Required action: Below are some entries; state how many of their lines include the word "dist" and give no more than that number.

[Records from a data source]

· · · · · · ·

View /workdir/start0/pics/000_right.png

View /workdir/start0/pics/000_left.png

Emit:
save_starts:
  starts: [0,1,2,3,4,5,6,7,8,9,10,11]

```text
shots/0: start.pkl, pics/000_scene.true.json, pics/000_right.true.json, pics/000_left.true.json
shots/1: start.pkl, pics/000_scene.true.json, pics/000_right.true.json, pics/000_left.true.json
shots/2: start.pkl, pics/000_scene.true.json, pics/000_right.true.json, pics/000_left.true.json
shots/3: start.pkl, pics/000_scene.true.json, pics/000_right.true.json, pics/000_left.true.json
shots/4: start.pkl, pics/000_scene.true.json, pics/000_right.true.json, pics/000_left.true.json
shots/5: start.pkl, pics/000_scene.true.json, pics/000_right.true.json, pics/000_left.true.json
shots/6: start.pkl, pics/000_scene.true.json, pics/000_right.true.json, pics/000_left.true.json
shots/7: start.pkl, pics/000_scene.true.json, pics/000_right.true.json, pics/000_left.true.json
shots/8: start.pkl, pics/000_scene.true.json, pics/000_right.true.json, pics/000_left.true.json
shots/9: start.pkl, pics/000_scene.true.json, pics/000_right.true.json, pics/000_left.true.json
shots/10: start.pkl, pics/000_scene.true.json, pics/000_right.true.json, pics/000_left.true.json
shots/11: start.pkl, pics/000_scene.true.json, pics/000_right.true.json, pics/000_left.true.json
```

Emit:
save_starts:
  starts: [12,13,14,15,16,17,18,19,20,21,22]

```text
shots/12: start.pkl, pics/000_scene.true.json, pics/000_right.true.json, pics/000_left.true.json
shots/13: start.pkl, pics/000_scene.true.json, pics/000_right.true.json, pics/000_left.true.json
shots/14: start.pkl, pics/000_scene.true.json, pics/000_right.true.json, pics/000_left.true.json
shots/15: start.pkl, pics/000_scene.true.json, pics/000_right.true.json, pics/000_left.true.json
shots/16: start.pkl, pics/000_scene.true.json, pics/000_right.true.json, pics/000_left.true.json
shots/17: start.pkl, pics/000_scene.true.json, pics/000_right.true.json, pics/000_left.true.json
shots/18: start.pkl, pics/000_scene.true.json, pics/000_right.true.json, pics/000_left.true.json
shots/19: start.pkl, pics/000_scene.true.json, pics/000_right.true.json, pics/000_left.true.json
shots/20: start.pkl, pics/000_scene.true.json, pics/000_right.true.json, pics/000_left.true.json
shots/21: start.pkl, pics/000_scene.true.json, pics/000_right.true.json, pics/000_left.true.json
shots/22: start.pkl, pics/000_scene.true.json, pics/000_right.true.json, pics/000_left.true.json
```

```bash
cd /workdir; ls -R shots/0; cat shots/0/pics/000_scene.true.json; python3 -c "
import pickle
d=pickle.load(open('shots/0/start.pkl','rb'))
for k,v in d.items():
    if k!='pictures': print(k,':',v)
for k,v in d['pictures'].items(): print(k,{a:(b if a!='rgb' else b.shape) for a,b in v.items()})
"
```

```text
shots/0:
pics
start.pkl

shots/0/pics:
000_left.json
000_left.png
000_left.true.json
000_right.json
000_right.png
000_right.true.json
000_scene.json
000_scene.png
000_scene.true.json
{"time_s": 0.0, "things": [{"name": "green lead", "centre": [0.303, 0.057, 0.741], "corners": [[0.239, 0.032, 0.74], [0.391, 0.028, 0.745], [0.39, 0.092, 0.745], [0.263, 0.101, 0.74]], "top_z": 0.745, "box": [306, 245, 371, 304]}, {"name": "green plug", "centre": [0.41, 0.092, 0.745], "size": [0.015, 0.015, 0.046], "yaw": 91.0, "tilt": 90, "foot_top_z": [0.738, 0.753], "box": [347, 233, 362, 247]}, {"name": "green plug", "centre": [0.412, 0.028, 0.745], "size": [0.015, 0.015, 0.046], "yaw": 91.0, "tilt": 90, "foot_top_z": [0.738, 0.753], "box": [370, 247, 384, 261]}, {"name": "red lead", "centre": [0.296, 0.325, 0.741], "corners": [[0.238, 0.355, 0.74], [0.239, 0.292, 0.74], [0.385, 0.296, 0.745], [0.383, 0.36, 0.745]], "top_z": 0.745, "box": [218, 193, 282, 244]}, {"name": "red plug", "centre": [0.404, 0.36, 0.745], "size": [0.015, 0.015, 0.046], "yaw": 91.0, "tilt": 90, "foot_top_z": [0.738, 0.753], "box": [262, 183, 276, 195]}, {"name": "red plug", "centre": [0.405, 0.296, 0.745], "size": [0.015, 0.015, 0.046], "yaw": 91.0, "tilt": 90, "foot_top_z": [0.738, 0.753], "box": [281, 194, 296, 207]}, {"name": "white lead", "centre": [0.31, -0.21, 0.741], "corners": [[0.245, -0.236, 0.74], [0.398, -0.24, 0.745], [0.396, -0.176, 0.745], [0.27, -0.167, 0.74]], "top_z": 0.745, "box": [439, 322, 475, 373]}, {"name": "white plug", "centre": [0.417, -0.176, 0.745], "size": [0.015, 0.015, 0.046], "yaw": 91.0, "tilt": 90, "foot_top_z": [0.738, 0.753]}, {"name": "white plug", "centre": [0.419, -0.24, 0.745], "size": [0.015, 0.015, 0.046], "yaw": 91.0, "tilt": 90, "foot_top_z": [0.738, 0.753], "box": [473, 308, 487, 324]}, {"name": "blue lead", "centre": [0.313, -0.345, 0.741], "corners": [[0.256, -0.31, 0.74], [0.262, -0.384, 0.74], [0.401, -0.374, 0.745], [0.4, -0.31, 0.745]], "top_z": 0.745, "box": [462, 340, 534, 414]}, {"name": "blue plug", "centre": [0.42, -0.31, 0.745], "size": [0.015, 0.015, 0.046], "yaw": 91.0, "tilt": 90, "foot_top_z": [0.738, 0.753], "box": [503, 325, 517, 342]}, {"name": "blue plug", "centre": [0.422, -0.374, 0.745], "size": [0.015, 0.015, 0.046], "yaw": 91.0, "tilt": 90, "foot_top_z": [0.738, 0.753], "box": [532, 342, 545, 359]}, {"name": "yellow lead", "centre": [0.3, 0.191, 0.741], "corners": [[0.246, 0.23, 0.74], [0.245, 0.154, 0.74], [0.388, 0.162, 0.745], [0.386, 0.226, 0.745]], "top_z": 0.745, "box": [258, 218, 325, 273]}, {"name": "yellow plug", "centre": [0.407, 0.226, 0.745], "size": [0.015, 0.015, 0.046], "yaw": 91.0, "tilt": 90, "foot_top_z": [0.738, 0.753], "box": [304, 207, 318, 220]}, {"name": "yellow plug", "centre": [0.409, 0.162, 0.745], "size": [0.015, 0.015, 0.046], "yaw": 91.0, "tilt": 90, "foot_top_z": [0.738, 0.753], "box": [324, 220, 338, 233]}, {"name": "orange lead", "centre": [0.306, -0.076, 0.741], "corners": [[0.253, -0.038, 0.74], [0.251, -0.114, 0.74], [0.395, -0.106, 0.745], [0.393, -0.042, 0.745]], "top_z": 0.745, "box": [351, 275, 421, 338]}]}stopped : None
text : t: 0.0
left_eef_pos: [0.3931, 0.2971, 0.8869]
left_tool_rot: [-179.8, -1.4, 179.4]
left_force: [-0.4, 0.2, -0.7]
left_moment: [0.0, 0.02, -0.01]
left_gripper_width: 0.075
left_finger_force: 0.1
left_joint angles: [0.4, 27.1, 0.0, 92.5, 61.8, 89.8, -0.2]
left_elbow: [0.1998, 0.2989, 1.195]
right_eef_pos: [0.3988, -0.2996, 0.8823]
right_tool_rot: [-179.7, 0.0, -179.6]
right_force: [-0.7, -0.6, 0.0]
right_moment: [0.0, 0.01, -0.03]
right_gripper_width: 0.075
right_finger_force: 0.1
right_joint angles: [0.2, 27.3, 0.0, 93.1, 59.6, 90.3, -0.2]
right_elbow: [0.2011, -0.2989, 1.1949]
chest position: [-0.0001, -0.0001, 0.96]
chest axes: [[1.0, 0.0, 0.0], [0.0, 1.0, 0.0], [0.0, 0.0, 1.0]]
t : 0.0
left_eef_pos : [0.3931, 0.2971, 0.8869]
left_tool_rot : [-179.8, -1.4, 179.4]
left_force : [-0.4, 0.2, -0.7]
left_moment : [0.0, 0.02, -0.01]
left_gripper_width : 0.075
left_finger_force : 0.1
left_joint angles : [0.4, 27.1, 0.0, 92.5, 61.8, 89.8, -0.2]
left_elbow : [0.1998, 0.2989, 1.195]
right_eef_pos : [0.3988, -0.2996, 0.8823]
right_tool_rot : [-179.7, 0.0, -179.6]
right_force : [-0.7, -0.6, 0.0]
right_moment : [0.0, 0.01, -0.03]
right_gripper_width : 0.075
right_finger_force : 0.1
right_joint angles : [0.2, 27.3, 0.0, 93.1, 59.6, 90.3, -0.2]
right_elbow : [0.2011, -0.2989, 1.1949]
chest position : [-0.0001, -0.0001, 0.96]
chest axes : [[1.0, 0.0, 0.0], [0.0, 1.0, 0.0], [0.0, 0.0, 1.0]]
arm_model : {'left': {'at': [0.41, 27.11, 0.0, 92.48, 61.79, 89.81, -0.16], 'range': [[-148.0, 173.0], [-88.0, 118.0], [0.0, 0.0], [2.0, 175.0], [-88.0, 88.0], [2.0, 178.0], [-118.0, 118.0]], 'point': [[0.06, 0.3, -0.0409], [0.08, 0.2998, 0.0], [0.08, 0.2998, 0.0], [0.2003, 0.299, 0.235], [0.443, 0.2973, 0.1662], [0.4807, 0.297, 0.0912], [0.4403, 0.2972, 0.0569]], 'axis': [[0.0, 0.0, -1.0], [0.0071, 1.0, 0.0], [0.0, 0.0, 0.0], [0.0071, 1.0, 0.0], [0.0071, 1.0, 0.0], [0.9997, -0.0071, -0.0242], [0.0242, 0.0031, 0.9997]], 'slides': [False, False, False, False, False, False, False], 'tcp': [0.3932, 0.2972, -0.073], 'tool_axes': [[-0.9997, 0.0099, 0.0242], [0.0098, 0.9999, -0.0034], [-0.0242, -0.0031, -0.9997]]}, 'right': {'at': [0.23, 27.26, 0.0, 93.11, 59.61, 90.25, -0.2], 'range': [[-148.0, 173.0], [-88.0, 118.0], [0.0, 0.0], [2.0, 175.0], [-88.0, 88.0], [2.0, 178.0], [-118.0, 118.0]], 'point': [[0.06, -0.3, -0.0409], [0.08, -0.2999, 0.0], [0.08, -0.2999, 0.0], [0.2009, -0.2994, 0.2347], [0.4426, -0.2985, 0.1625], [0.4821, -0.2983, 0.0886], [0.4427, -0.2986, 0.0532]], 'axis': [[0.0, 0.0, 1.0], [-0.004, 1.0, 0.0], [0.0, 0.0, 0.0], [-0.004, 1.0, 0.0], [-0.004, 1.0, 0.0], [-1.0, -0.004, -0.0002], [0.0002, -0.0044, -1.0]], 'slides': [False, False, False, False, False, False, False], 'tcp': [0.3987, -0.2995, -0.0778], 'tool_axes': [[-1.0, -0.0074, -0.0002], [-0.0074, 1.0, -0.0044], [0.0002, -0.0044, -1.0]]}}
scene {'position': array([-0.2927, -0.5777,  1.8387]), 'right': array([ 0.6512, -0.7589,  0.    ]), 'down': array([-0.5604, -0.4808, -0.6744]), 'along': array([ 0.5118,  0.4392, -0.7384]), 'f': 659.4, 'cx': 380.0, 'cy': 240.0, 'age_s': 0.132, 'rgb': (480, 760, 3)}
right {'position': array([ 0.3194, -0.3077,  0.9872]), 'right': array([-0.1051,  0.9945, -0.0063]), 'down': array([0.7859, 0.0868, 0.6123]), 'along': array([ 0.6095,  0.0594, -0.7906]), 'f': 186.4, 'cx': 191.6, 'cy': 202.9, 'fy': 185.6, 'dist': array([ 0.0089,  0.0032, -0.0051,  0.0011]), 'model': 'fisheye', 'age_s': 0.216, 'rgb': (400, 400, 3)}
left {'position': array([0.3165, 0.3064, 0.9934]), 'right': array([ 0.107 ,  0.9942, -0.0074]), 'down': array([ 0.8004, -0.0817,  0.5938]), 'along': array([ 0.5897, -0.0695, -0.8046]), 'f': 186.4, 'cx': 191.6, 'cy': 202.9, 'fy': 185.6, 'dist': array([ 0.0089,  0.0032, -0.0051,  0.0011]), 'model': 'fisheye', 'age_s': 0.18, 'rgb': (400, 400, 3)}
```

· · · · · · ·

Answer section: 2